A turismóloga Cristina Malheiros, 45, hospedou -se em um dos lofts do Alecrim Dreams em 2020 e define o espaço como um “lugar encantado”. Morando em um apartamento com o filho e vivendo o isolamento social de forma rígida, Cristina encontrou no staycation uma maneira de valorizar o tempo consigo mesma sem se colocar em risco.

Cristina Malheiros: "Sentia que precisava de um momento para mudar de ares e descansar"
Cristina Malheiros: "Sentia que precisava de um momento para mudar de ares e descansar" (foto: Arquivo Pessoal)

Cristina acredita que, entre aqueles que tiveram o privilégio de manter o home office e realmente ficaram em isolamento, muitos passaram a sentir a necessidade de se conectar com a natureza ao mesmo tempo em que podiam se desligar do mundo ao redor. “Sentia que precisava de um momento para olhar mais para dentro, mudar de ares e descansar, mas não me via viajando ou colocando alguém em risco só para sair de casa. Então, vi essa possibilidade de sair ao mesmo tempo que continuava isolada”, conta Cristina.

A escapada teve como objetivo o descanso, nos dias em que passou sozinha no Alecrim, aproveitou para fazer as refeições nos horários em que sentisse vontade, dormir até mais tarde, tomar sol e ficar à toa, apenas ouvindo os passarinhos. “Sou canceriana, ao mesmo tempo que amo conviver, preciso do meu momento concha, quando posso fazer o que quero no meu próprio tempo. Isso é muito valioso para mim”, comenta.
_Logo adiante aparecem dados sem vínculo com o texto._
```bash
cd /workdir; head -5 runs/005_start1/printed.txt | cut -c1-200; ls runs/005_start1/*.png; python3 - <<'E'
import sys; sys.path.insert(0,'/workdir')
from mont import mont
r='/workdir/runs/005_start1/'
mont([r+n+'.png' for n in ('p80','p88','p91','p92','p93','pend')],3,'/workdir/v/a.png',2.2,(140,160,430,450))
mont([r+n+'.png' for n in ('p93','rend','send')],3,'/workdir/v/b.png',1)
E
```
Ao escolher o seu refúgio, considerou a proximidade com o Plano Piloto e a presença do cerrado nos arredores. “É um lugar encantado, o lago é pertinho. A casa tem ambientes amplos, ventilados e com muita luz. Eu me senti aconchegada e segura. É do lado da cidade e, ao mesmo tempo, é possível desconectar completamente de tudo”, elogia.

Analisando do ponto de vista profissional, a turismóloga comenta que se hospedar em casa não é uma tendência nova, ela se popularizou através da plataforma Airbnb, mas teve um crescimento considerável durante a pandemia. “Nas casas, temos mais segurança. Você consegue pegar seu carro e chegar nesse espaço sem precisar ter contato com absolutamente ninguém”, afirma.

Ela defende que as pessoas, mesmo após a pandemia, continuem valorizando o turismo local e a possibilidade de viver experiências únicas e diferentes dentro da própria cidade. “É interessante manter esse olhar cuidadoso e curioso na própria cidade. Tem muitas casas legais nos arredores”.